TEMPO.CO, Jakarta - Polisi memastikan telah memeriksa penyidik senior Komisi Pemberantasan Korupsi (KPK), Novel Baswedan, yang disiram air keras dan membuat berita acara pemeriksaan (BAP) secara resmi. "Sudah kami BAP," kata juru bicara Kepolisian Daerah Metro Jakarta Raya, Komisaris Besar Raden Prabowo Argo Yuwono, di kantor Polda Metro Jaya, Selasa, 13 Februari 2018.
Argo menuturkan pemeriksaan itu telah dilakukan pada 2017 di Singapura. Dalam pemeriksaan itu, kata Argo, Novel Baswedan dimintai keterangan terkait dengan kronologis penyerangan dirinya.
Sampai saat ini, Argo belum bisa memastikan apakah akan ada pemeriksaan tambahan terhadap sepupu Gubernur DKI Jakarta Anies Baswedan itu. "Nanti kita lihat apakah penyidik masih memerlukan atau tidak."
Komisioner Ombudsman Republik Indonesia Adrianus Meliala menyebutkan BAP Novel Baswedan ternyata tipis sekali, yakni tiga lembar. "Makanya itu bukan suatu BAP yang dalam, makanya hendak diperkaya dengan BAP yang baru."
Baca: Saksi Kasus Novel Baswedan: Ketum Pemuda Muhammadiyah Beri Video
Menurut Adrianus, tidak ada salahnya jika kepolisian kembali mengambil keterangan Novel Baswedan untuk memperkaya BAP itu. "Masalahnya bahwa dari pengakuan polisi, kelihatannya Pak Novel irit bicara," tutur dia. "Kalau ditanya berbagai hal selalu bilang nanti serahkan saja kepada TGPF (tim gabungan pencari fakta)."
Penyerangan terhadap Novel Baswedan terjadi pada Selasa pagi, 11 April 2017. Novel disiram air keras setelah melaksanakan salat subuh di Masjid Al-Ikhsan, tak jauh dari rumahnya di Kelapa Gading, Jakarta Utara. Hingga saat ini, Polda Metro Jaya belum menangkap pelaku penyerangan walau telah merilis dua sketsa wajah terduga pelaku pada 24 November 2017.

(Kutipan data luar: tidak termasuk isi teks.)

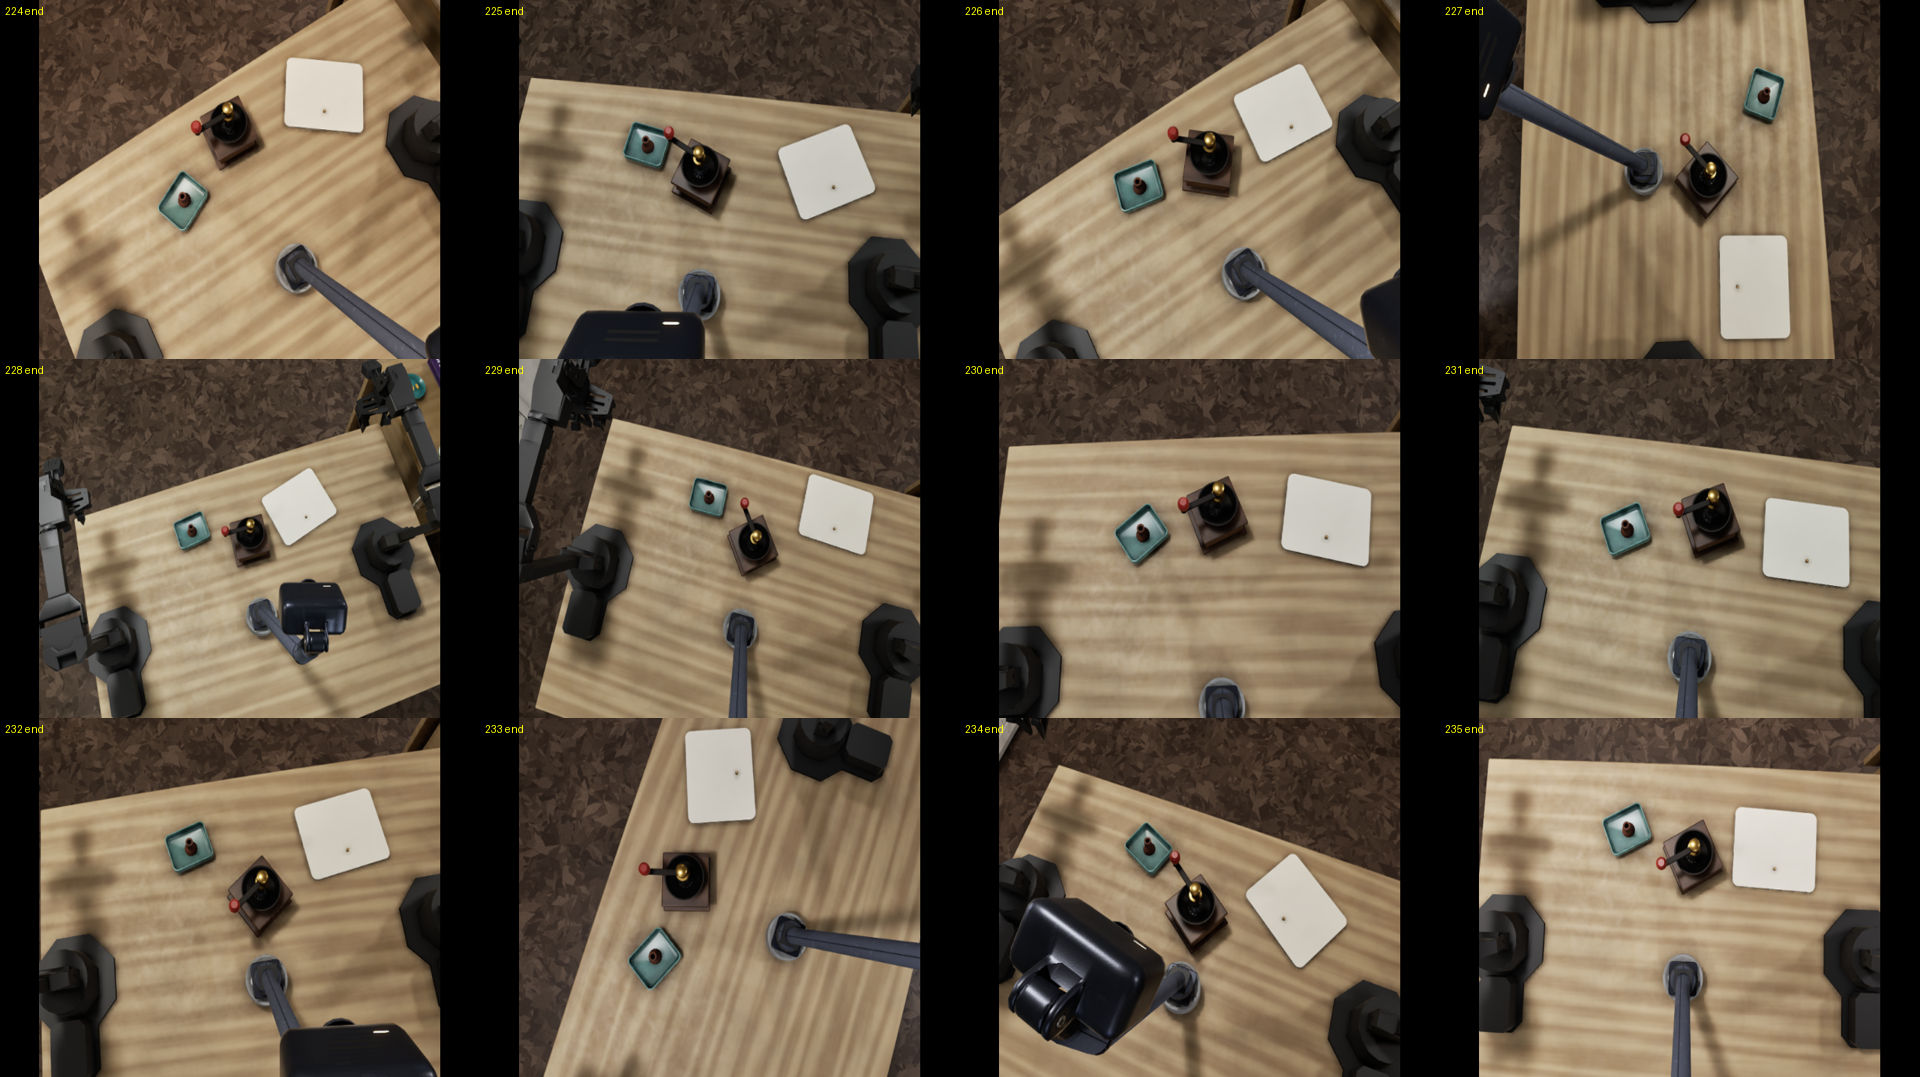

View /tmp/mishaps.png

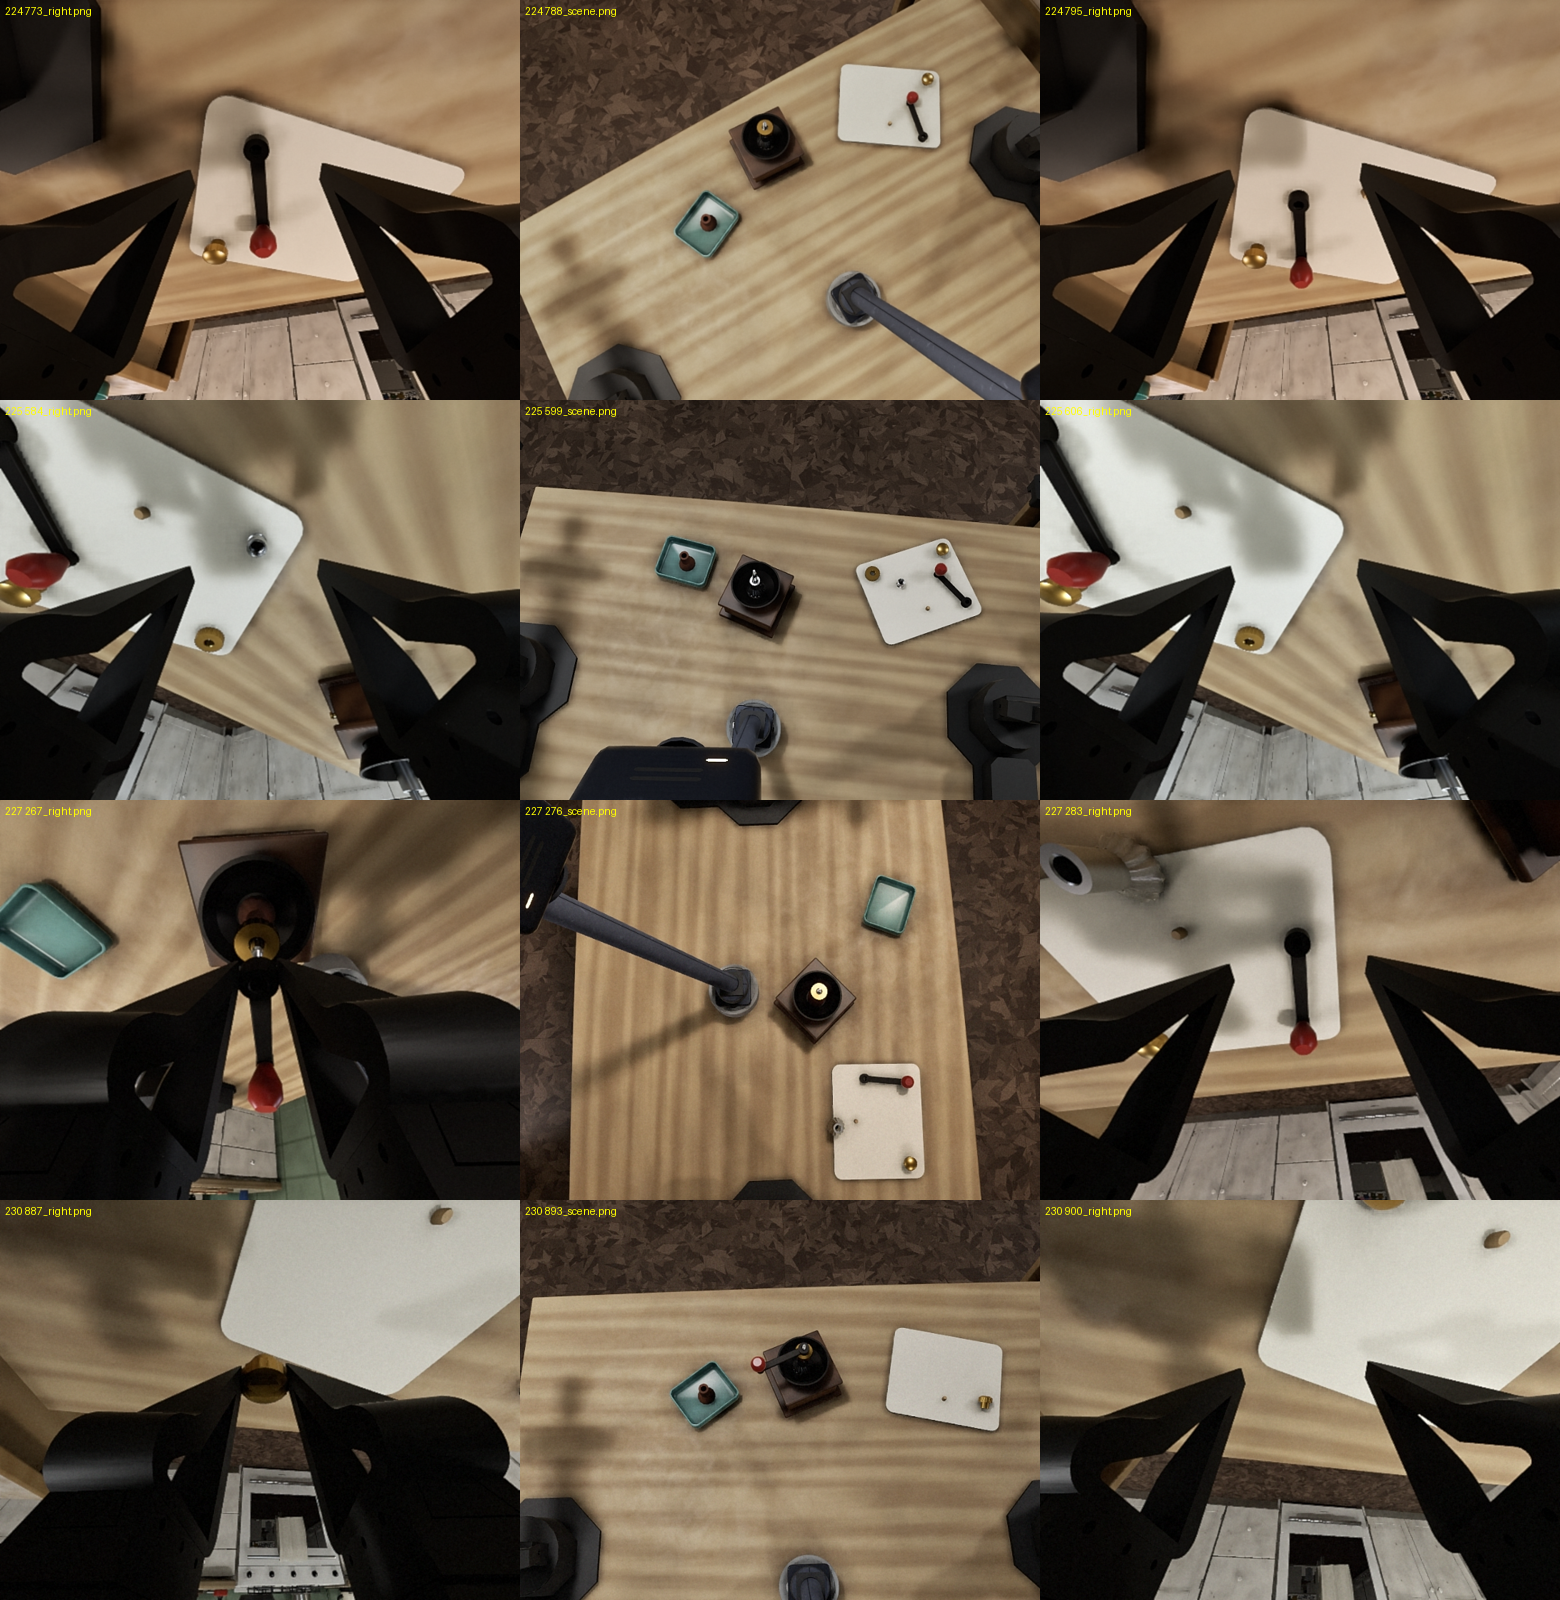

Novel Baswedan merupakan penyidik KPK yang terlibat dalam pengungkapan kasus-kasus besar yang menjerat banyak pejabat negara.
Beberapa kasus Novel Baswedan di antaranya suap cek pelawat Deputi Senior Bank Indonesia Miranda Goeltom tahun 2004; korupsi Bank Jabar tahun 2009; suap bekas Bupati Buol, Sulawesi Tengah, Amran Batalipu, tahun 2011; korupsi proyek simulator SIM Korlantas Polri tahun 2012; suap ketua Mahkamah Konstitusi, Akil Mochtar, tahun 2013; dan megakorupsi proyek e-KTP 2014.